今回の半導体不足は、給湯器だけでなく、エアコンなどの家電、ゲーム機、自動車などにも広がっている。
とりわけ懸念されるのは、日本の基幹産業である自動車業界だ。
今年11月の決算発表で来年3月期の減産台数の見通しとして各社が公表した数字は、トヨタは約30万台、ホンダは約80万台、日産約60万台、マツダは約20万台、スズキが約64.1万台――と自動車各社は軒並み大幅な減産に踏み切っている。
その原因には、ガス給湯器と同じく、東南アジアなどからの部品調達が滞った影響もあるが、長引く半導体不足が大きく反映したことは間違いない。
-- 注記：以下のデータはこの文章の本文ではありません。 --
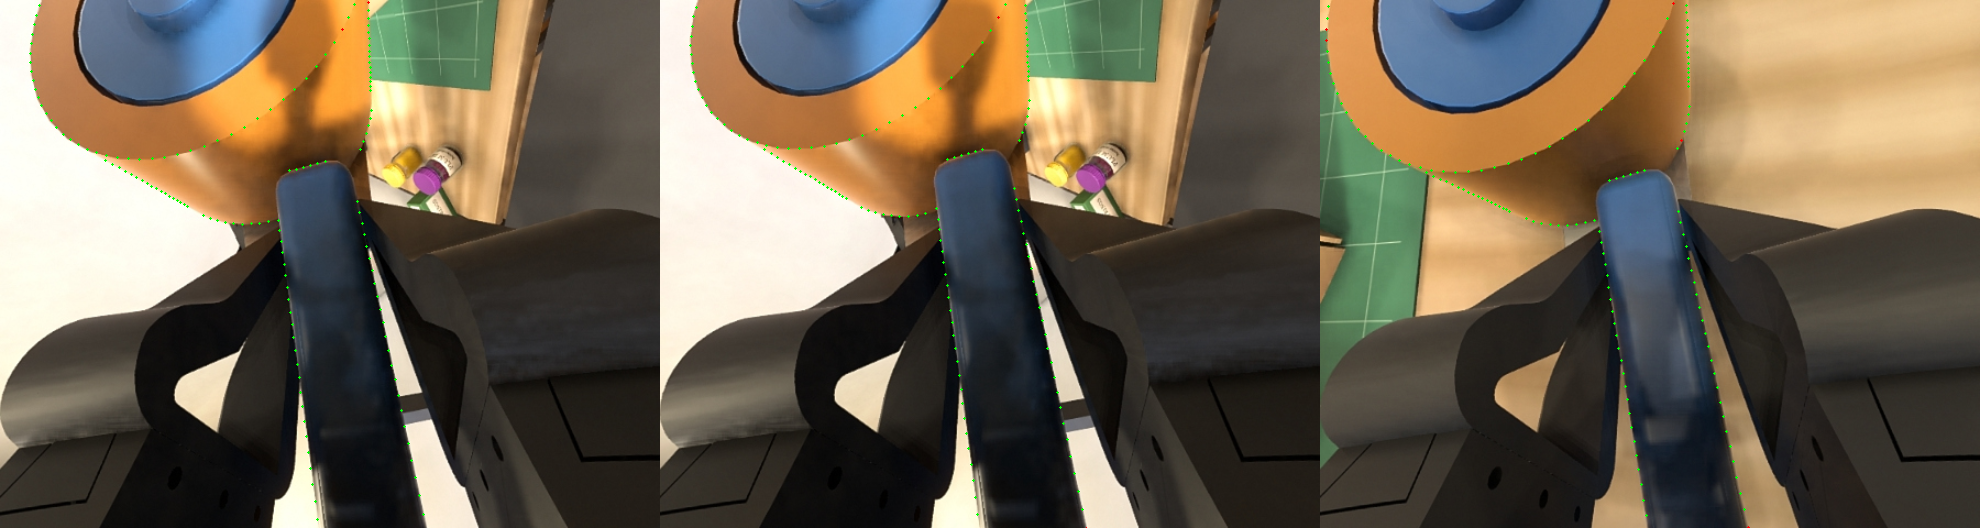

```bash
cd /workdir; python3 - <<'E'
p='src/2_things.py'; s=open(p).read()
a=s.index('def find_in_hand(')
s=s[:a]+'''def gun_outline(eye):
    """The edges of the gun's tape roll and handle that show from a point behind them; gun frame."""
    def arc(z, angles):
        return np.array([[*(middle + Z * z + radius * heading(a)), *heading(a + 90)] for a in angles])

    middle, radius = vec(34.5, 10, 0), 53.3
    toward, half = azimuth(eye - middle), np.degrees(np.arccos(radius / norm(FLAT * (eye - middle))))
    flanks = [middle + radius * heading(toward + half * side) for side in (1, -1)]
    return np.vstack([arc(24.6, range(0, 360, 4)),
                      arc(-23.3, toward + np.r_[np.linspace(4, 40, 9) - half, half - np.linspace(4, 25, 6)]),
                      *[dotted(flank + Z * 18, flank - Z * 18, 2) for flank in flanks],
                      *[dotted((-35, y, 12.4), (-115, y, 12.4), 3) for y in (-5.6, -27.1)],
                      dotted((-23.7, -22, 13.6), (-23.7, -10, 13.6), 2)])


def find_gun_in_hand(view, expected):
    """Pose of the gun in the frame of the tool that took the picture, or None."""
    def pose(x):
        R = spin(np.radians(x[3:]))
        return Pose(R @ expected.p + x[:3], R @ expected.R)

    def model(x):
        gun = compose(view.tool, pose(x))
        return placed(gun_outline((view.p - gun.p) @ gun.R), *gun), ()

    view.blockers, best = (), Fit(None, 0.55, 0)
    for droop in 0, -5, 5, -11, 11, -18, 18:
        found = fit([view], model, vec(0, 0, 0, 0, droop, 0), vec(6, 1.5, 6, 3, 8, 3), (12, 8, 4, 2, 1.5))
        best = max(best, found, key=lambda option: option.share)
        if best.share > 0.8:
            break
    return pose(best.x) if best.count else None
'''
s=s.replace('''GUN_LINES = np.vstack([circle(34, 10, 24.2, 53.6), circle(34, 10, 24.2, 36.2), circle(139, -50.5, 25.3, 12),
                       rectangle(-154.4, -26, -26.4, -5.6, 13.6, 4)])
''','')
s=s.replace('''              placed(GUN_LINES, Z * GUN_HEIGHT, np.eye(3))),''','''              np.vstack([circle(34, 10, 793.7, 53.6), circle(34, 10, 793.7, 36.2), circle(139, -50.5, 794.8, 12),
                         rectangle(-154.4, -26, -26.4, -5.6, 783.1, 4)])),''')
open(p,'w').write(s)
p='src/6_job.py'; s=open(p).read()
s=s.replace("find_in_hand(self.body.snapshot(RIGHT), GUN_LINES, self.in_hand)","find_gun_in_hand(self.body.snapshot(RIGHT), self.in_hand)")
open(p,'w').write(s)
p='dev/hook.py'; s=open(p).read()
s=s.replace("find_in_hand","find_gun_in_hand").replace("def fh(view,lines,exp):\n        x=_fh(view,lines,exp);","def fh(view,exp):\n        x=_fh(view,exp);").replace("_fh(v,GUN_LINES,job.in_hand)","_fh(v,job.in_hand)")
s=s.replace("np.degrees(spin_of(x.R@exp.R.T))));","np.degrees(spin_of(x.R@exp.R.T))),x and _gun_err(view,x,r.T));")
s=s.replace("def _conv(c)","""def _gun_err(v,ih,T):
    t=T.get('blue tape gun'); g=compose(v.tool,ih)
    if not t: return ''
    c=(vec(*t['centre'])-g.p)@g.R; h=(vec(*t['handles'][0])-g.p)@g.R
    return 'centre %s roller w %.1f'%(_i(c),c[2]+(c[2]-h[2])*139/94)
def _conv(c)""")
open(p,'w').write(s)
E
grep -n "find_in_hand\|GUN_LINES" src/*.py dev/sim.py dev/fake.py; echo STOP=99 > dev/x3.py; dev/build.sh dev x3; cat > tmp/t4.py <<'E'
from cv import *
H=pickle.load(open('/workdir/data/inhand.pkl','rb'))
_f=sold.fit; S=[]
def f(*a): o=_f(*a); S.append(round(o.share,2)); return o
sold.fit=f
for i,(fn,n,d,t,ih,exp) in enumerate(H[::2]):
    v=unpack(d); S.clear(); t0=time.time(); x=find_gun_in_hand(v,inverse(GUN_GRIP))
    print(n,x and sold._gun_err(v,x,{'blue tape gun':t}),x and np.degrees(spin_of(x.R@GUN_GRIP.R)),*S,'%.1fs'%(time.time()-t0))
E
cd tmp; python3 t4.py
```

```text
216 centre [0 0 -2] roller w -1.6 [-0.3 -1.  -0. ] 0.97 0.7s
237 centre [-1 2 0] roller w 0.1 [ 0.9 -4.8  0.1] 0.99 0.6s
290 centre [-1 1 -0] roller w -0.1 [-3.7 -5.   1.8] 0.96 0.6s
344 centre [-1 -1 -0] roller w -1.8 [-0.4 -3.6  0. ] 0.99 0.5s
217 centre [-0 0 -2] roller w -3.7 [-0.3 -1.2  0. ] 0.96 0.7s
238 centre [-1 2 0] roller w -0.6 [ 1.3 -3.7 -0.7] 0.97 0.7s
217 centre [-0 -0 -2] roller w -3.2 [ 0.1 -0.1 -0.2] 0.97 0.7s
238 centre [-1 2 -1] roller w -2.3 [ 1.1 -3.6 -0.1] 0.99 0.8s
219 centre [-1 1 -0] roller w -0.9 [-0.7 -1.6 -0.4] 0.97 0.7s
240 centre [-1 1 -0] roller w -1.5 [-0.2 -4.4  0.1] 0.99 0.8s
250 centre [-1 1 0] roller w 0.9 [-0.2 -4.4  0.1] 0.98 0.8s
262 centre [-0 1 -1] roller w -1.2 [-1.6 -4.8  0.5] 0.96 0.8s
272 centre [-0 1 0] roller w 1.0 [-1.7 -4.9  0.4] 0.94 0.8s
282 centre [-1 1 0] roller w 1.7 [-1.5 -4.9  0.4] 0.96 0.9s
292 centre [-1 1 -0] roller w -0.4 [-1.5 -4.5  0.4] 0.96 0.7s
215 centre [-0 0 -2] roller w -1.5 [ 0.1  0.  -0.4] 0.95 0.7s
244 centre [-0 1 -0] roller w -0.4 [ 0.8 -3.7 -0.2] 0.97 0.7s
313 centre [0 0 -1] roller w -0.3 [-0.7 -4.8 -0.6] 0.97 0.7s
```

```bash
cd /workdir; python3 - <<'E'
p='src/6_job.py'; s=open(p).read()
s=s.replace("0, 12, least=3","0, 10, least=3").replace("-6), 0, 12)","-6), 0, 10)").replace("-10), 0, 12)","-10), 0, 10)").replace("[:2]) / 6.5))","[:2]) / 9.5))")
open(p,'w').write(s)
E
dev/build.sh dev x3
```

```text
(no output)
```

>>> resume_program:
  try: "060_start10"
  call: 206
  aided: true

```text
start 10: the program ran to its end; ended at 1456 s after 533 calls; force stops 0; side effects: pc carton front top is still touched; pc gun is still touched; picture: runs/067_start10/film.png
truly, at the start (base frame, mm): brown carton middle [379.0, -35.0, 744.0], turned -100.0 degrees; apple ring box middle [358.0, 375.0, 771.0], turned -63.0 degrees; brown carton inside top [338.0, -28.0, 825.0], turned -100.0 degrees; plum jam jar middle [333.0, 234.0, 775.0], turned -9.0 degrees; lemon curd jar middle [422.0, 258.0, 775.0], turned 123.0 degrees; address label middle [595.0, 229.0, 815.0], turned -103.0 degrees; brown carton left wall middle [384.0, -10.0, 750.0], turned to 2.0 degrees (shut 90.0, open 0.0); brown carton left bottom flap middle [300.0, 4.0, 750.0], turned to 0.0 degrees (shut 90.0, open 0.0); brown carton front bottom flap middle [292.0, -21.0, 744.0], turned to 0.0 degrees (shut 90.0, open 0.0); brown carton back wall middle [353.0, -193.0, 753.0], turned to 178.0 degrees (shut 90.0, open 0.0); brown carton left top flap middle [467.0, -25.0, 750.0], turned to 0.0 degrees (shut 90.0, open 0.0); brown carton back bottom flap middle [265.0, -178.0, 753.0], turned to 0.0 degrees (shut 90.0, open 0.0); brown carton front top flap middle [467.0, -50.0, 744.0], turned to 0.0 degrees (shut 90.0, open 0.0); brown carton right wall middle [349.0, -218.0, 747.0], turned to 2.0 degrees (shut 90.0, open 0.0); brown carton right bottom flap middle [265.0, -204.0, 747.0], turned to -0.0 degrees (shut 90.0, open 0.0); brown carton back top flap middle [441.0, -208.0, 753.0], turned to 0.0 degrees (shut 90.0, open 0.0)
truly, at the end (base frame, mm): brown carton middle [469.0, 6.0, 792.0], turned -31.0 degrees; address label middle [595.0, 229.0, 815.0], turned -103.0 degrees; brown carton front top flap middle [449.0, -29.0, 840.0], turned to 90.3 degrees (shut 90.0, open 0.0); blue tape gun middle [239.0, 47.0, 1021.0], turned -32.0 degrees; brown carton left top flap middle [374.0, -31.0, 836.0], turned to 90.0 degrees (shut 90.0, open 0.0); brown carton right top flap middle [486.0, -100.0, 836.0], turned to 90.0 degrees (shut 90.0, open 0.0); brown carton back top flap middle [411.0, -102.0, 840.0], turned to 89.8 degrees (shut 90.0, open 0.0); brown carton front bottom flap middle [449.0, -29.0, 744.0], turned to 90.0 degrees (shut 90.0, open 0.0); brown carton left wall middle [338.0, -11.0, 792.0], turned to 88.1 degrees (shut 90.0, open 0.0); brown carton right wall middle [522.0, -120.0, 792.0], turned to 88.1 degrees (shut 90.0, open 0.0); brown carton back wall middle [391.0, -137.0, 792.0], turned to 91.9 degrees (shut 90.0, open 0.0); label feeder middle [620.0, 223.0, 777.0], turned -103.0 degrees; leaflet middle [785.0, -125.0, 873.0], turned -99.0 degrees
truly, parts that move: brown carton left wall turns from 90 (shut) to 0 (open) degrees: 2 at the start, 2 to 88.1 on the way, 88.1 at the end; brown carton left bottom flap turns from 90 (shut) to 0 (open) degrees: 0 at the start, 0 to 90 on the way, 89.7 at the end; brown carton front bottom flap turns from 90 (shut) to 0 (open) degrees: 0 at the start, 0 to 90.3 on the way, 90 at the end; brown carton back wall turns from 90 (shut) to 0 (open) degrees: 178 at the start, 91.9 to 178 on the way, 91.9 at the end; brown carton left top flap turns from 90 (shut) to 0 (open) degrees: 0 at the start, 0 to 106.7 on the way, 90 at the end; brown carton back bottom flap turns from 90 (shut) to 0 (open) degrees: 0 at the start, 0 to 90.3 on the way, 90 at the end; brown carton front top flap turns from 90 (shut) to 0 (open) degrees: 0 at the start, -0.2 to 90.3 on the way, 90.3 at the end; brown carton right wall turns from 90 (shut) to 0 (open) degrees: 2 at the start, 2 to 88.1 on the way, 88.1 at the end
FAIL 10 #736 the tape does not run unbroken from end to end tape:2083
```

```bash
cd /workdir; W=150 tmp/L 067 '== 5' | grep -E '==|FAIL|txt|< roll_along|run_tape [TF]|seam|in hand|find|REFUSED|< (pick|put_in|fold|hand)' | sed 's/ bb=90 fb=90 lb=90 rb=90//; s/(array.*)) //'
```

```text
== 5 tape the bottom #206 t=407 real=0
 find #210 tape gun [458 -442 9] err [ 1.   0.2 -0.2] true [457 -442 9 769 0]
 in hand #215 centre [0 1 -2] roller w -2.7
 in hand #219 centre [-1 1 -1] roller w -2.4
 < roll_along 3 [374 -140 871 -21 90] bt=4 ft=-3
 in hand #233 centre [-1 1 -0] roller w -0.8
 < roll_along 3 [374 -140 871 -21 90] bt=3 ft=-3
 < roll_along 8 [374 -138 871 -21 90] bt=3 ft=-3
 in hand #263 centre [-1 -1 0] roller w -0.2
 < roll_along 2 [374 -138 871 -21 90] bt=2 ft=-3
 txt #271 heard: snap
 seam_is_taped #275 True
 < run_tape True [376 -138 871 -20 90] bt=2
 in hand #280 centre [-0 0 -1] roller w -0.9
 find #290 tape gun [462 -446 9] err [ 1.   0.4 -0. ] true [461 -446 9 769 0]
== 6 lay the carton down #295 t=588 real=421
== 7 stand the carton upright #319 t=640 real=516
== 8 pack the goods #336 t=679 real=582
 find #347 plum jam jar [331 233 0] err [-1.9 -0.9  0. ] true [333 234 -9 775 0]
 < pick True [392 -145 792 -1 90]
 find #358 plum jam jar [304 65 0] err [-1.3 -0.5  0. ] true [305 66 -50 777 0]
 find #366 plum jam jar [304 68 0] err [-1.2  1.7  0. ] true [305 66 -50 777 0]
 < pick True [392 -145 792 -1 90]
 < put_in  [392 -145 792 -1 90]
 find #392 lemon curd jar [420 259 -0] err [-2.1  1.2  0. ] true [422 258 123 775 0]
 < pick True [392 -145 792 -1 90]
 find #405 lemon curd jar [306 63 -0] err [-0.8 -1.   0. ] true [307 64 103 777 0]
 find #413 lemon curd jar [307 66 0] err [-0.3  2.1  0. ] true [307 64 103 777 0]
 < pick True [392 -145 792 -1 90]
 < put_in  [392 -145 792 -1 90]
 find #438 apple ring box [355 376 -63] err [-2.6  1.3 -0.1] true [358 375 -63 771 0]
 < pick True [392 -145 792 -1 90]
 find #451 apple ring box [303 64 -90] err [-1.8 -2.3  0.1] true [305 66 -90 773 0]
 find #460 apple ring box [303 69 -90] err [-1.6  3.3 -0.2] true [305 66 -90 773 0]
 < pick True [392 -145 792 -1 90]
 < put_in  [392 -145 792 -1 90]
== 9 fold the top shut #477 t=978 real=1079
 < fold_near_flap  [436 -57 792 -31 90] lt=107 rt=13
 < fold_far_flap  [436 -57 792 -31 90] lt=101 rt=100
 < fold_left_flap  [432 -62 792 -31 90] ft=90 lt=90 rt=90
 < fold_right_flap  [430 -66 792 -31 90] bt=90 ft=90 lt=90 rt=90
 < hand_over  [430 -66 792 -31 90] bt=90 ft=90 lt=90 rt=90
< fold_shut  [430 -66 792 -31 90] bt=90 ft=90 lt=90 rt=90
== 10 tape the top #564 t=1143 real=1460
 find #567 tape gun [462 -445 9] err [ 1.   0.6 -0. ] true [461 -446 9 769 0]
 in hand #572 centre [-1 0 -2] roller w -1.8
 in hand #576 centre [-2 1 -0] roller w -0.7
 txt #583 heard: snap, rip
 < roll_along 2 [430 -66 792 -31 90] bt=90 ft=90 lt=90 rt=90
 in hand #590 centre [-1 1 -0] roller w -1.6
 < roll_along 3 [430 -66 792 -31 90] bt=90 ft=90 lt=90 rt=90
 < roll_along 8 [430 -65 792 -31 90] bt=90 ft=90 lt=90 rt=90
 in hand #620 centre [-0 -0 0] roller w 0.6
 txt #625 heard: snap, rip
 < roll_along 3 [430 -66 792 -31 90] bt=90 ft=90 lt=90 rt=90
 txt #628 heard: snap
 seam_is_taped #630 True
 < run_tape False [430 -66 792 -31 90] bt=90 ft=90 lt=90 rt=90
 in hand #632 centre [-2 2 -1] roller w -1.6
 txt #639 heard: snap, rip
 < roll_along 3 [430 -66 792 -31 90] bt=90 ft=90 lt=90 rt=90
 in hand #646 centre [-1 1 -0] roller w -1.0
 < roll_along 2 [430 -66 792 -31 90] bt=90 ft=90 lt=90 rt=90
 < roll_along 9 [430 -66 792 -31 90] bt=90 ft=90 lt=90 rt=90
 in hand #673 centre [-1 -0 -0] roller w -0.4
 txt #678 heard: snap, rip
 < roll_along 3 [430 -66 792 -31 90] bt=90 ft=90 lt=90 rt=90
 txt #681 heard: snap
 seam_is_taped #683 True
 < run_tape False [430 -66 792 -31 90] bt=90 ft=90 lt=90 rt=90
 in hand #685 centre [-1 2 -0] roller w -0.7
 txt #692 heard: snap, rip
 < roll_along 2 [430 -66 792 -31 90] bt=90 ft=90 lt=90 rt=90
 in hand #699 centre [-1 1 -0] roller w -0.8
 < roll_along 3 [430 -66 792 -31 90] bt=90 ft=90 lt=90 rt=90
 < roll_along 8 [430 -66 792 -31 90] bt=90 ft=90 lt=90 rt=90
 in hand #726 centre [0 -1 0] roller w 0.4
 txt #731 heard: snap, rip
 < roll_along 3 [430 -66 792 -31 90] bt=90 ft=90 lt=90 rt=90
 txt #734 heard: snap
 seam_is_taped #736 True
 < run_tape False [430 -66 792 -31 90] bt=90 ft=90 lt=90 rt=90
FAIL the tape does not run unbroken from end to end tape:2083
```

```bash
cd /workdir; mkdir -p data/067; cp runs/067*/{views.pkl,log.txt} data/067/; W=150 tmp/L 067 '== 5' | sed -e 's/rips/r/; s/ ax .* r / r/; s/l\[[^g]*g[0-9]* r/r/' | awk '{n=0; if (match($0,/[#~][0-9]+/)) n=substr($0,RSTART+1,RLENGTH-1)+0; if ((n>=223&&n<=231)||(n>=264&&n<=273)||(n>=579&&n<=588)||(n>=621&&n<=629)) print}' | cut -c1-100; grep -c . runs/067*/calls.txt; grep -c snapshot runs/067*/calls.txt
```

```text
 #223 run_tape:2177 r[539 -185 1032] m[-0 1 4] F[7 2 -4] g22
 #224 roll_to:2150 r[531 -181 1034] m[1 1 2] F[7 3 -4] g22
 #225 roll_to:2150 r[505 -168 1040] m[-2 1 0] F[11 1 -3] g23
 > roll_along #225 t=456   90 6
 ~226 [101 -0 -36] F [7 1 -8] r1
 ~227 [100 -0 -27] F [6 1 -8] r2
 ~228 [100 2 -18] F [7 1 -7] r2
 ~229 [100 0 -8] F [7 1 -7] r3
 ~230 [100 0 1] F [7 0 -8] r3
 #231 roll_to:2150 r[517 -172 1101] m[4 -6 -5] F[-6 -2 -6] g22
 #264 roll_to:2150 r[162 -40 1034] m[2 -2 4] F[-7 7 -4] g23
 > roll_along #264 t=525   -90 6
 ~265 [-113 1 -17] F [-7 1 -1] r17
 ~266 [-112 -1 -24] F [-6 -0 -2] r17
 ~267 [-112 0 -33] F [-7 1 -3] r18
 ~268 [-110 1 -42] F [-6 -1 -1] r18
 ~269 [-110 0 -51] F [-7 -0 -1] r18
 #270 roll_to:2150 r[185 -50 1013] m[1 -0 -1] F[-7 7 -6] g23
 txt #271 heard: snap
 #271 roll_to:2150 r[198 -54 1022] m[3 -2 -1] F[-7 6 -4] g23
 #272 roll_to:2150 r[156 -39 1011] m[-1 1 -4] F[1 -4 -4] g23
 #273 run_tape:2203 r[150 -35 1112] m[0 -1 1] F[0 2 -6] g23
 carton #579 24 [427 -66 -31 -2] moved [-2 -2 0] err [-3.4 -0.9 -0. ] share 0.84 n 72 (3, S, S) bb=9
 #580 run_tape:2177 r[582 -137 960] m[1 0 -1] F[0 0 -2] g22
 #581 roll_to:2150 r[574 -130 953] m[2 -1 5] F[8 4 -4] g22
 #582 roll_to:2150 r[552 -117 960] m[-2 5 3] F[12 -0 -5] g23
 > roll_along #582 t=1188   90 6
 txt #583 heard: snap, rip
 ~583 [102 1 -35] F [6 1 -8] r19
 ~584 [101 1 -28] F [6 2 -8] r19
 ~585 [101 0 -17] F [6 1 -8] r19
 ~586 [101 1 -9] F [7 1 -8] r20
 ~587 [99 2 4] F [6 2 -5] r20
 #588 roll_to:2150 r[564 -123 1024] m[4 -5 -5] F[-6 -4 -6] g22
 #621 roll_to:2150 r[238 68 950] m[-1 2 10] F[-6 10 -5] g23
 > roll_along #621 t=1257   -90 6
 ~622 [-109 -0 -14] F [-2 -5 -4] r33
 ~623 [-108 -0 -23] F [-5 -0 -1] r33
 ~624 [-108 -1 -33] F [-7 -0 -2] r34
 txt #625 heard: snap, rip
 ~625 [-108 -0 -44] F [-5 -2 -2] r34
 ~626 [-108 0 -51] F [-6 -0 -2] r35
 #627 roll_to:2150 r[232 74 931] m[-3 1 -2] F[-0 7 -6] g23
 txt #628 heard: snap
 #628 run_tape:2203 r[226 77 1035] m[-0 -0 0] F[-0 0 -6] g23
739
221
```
また、私たちが毎日使用している最新型のスマホには、メモリやイメージセンサー、Wi-Fi や Bluetooth といった通信、タッチパネルや指紋認証などの機能のため、5ナノメートル程度の微細な回路線幅の半導体が内蔵されている。さらにAI、航空機、ジェット機、ロケット、人工衛星など、民事商用に限らず軍事目的に使用される分野にも及ぶ。
つまり、現在の半導体とは、ワクチンやマスクと同じように、私たちの日常に欠かせない「生活物資」であると同時に、世界の軍事という生存基盤を支える死活的な「戦略物資」なのだ。
この戦略物資が失われると、巷ではフェイクニュースが流れ始める。
実際、今年前半には、「半導体不足の原因は、味の素だ」――という話がネットで飛び交った。曰く、「味の素のグループ企業である味の素ファインテクノ社(AFT)が製造しているABFという、半導体パッケージに使われる絶縁体フィルムの製造が追い付かず、品薄となり半導体不足となった」というのである。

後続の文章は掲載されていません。